Inovação Social #02 - Coluna de Leonardo Mesquita

Quero compartilhar na coluna deste mês uma experiência que tive ao conversar com uma parceira da Comunidade Conexões, a comunidade da ASID Brasil que reúne lideranças e profissionais que atuam na causa da pessoa com deficiência em todo o Brasil.

Essa parceira solicitou uma agenda comigo para compartilhar um desafio que ela estava vivenciando na organização onde atua.
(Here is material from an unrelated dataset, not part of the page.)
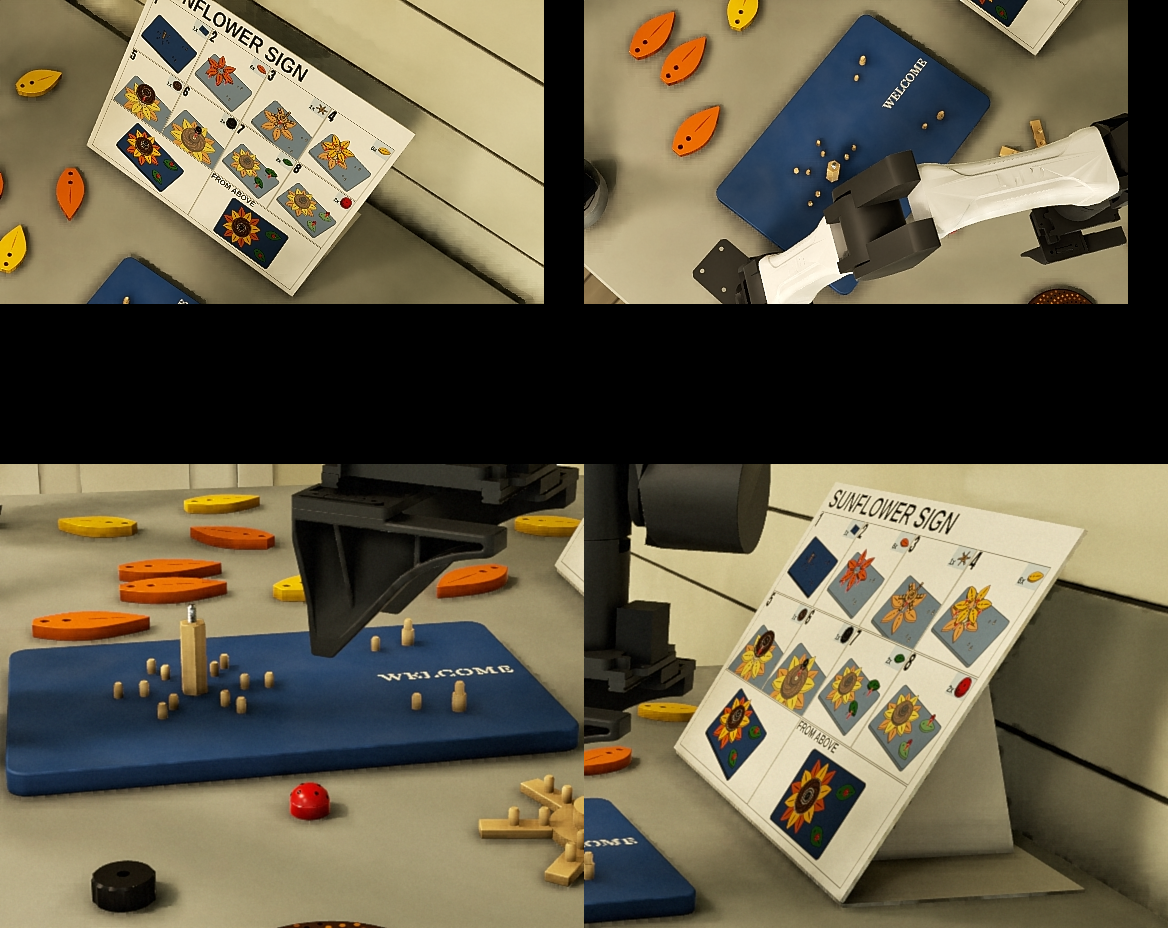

Esse convite veio logo após a nossa Oficina de Inovação Social, onde fizemos algumas reflexões sobre demandas sociais, geração de ideias e modelagem de projetos. 

Ela trouxe a seguinte observação: muitas mulheres que frequentam a instituição, todas elas mães de alguma pessoa com deficiência atendida naquele local, passavam horas na organização aguardando o fim dos atendimentos dos filhos, interagiam pouco entre si, ficavam muito tempo no celular, entre outros comportamentos. A partir dessa observação, ela me perguntou sobre o que poderia ser feito para que essas mulheres utilizassem melhor esse tempo. Ela estava cheia de ideias, como por exemplo, criar alguma formação, algo relacionado à geração de renda, trazer alguma nova ocupação enquanto elas aguardavam os atendimentos.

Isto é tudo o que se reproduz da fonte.